И я ухожу. На улице людно и воняет. И вот он я, в самой гуще. Внутри своей собственной вонючей жизни, вот только, как учила нас Штейн, там нет никакого «там». Полагаю, под «там» она имела в виду Окленд, штат Калифорния, — пригород Фриско, как называют его местные. Ни в чем из этого я сейчас не уверен, но в данный момент просто нет сил, чтобы проверить. Поэтому просто предположу, что прав. Так или иначе, какая разница. Келлиты больше нет. Моя дочь Эсме не разговаривает со мной годами: ее мать отравила наши ранее близкие отношения. Ее имя я выбрал вовсе не в качестве оммажа рассказу Сэлинджера. Он был и остается писателем, которого я презираю. Как только чудовищная правда о женоненавистнике Сэлинджере выплыла наружу, моя бывшая жена сказала Эсме, будто я решил назвать ее в честь этого эмоционально отсталого отшельника. На деле же я выбрал это имя, потому что восхищался великим британским игроком в крикет Эсме Сесилом Уингфилдом-Стратфордом, к тому же гениальным британским писателем-историком и инструктором по тренировке ума, который, кстати, был мужчиной. Так что я дал дочери гендерно-нейтральное имя.

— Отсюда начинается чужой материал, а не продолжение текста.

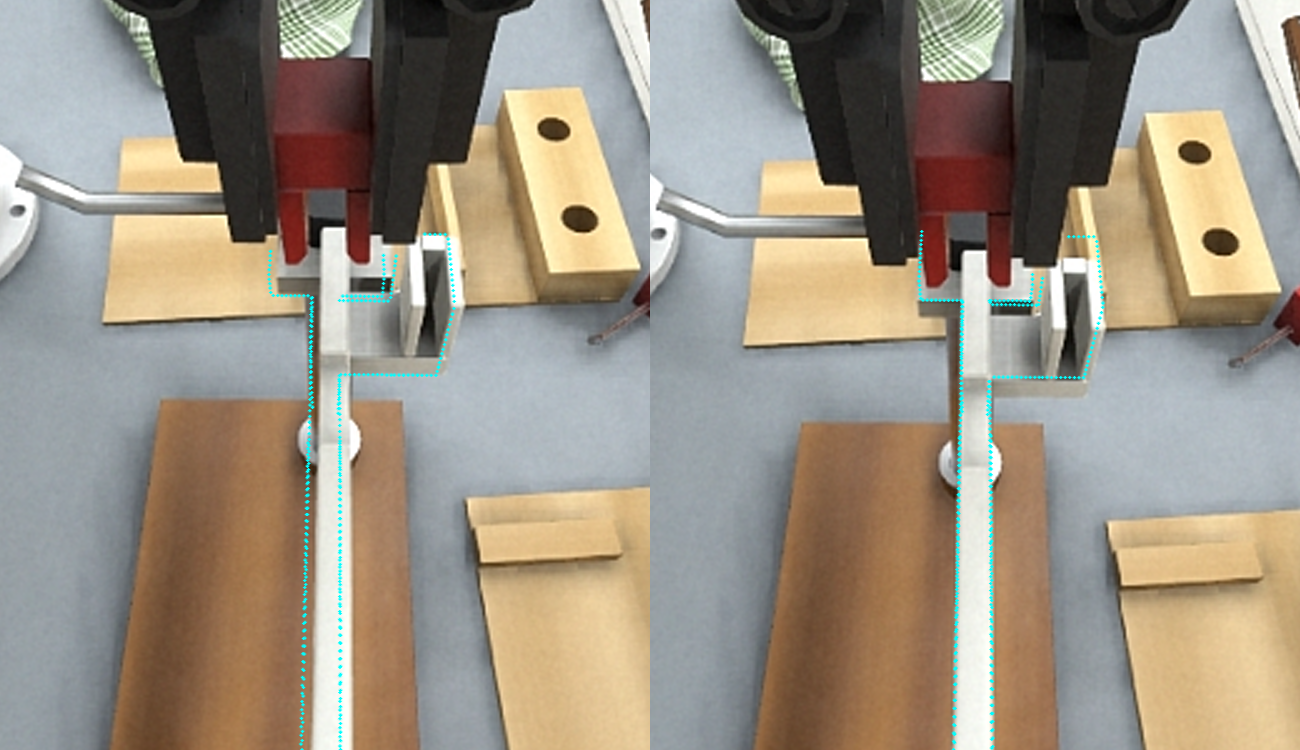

Словно приветственный подарок, в голову вдруг приходит мысль: моя дочь возвращается домой из школы. Ей — сколько? — одиннадцать или двенадцать. Не помню. Ей хочется побыть со мной, но я работаю — смотрю от конца к началу фильм Талфана Dysgu i gi Bach Gachu[63]. Это один из самых значительных валлийских фильмов, а это уже о многом говорит. Некоторые считают, что значительного валлийского кинематографа не существует, но они, как всегда, чертовски ошибаются. Дайфодуг, Поуис, Иван, Гвилим, Гриффид, Фардд, Гвилим (не родственник), Кадваладр, Климнеб, Дилфедмед, Придудд, Гвилим (не родственник) и Клидарфрг — вот лишь несколько важных режиссеров. И я весь день ждал возможности посмотреть шедевр Талфана от конца к началу. В свои одиннадцать моя дочь не знает на и-гимрайг[64] ни слова, так что, скорее всего, не поймет ни слова и в обратном порядке. Ей будет скучно, я знаю. А я почувствую себя виноватым в том, что ей скучно, так что не смогу как следует насладиться фильмом. Я говорю ей, что папе надо работать, и чувствую себя ужасно виноватым, особенно когда вижу выражение ее глаз — безнадежное, ищущее любви, покинутое. Все, конечно, не так. Мне просто нужно поработать. Одиннадцатилетнему ребенку не понять, как сильно личность взрослого человека зависит от работы, как без работы, скорее всего, растворишься в тумане небытия. Чтобы и далее существовать для нее, мне приходится ее игнорировать. Она смотрит в окно на дождь. Эсме…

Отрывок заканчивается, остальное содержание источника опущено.